Karena ketika itu sedang terjadi kesulitan pangan,maka pihak pimpinan universitas mengajak para mahasiswanya untuk menanam jagung di halaman universitasnya yang luas. Pada masa-masa tertentu mahasiswa-mahasiswi Ureca aktif melakukan kerja bakti memperbaiki jalan-jalan yang rusak di ibu kota. Ketika itu menjadi pemandangan yang biasa apabila kita melihat gadis-gadis Tionghoa mahasiswi Ureca mengendarai mesin giling memperbaiki jalan-jalan di Jakarta yang rusak akibat hujan dan banjir.

Para mahasiswa diberi kebebasan untuk aktif berorganisasi baik intra maupun extra universiter sesuai dengan pilihan politiknya. Dewan dan Senat mahasiswa menjadi mitra atau partner pimpinan universitas dalam mengendalikan dan mengembangkan kehidupan kampus. Mahasiswa Ureca memelopori penghapusan sistim perpeloncoan yang sudah usang dan tidak manusiawi, peninggalan kolonial Belanda dan mengisi acara-acara Mapram dengan acara-acara yang lebih bermanfaat seperti ceramah-ceramah, kerja bakti, olah raga dsbnya.

Dewan Mahasiwa juga aktif ambil bagian dalam kegiatan Resimen Mahajaya, olah raga dan di bidang kesenian. Pada awal 1965 berhasil dibentuk team kesenian yang berhasil mementaskan drama dan kesenian yang kemudian melakukan tour ke Jawa Tengah dan Jawa Timur dengan sukses.

Pada 1964, Departemen Perguruan Tinggi dan Imu Pendidikan (PTIP) menyamakan ijazah Sarjana Muda Tehnik, Kedokteran Gigi,Ekonomi dan Hukum Ureca dengan lulusan universitas negeri. Pada 1965, lulusan fakultas Tehnik dan Kedokteran Gigi Ureca diakui sebagai sarjana penuh.

Namun Ureca akhirnya menjadi korban kerusuhan dan dibakar pada 15 Oktober 1965, sebagai ekses bencana G30S. Dengan tuduhan menjadi antek PKI dan Peking,Ureca telah menjadi korban kesewenang-wenangan tanpa berdaya dan mengetahui apa kesalahannya. Mahasiswa Ureca di bawah pimpinan Go Gien Tjwan dengan heroik dan gagah berani mempertahankan kampusnya ketika diserbu, dijarah dan dibakar gerombolan liar yang dibantu militer. Dengan penuh linangan air mata mereka menyaksikan kampus yang dicintainya, yang bersama-sama dibangun dan dibimbing Siauw Giok Tjhan, seorang pemimpin Tionghoa yang arif bijaksana menjadi tumpukan puing yang sangat mengenaskan.

Ureca akhirnya diambil alih oleh Yayasan Trisakti di bawah pimpinan orang-orang LPKB yang dibantu jenderal Nasution dan merubah namanya menjadi Universitas Trisakti yang tetap eksis sampai sekarang.
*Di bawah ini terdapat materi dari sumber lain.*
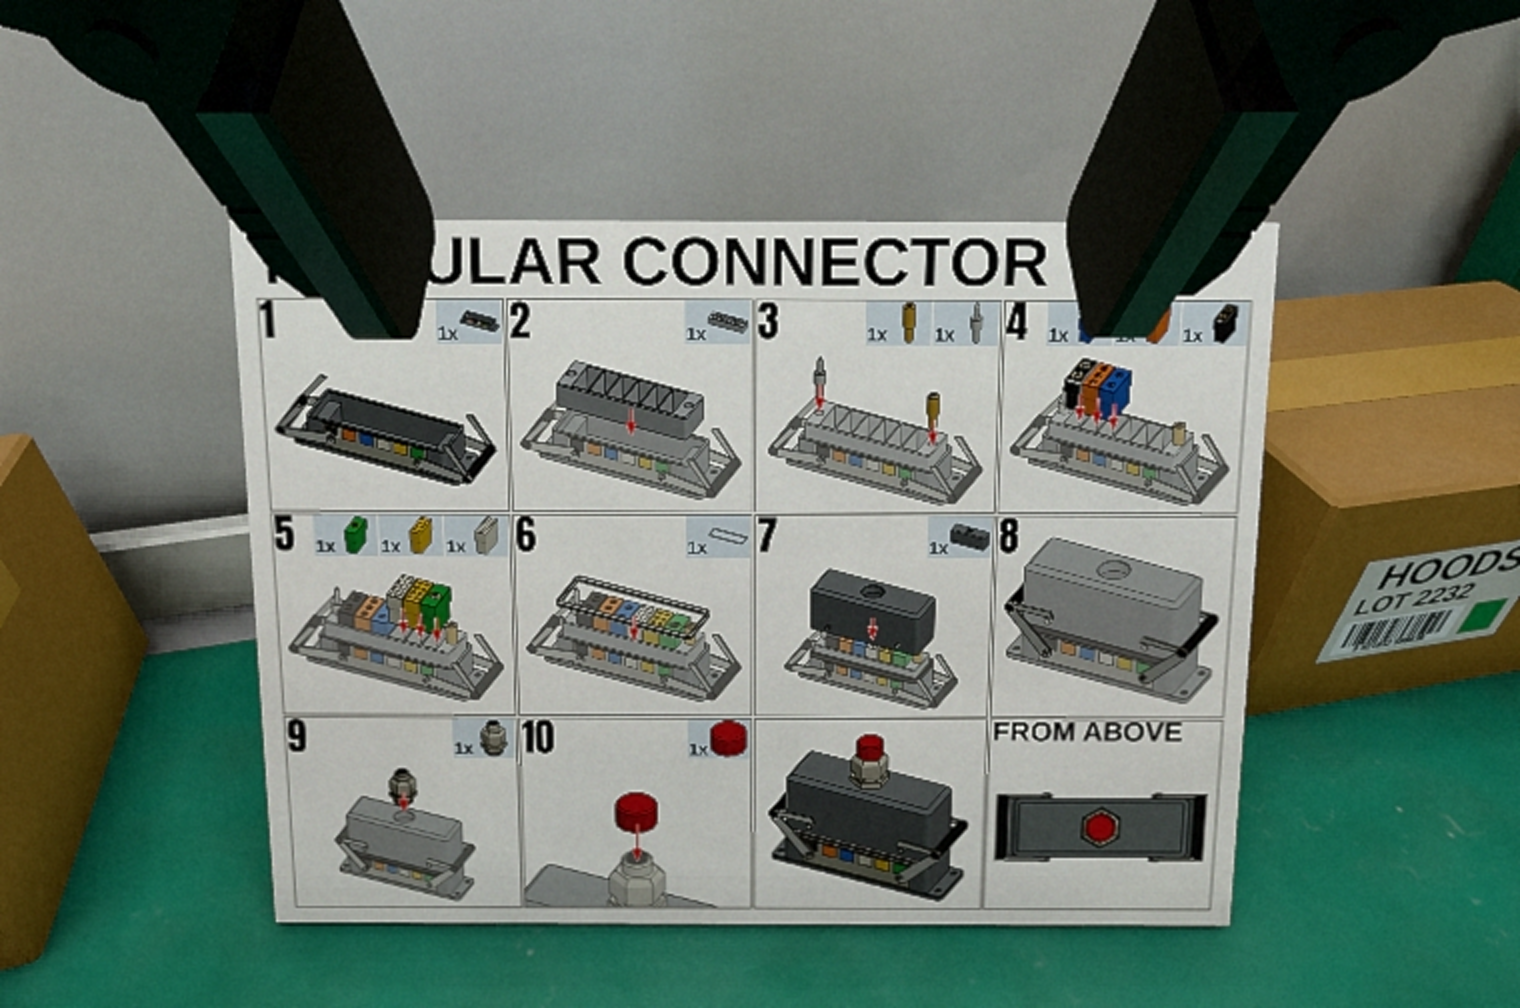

Sampai hari ini masih menjadi tanda tanya besar, seperti juga sekolah-sekolah dasar dan menengah Baperki yang berjumlah ratusan di seluruh Indonesia, apa yang menjadi dasar hukum pengambil alihan tersebut, padahal negara kita katanya negara hukum. Banyak sekolah-sekolah Baperki yang telah disulap menjadi ruko-ruko dan perkantoran tanpa jelas status hukumnya.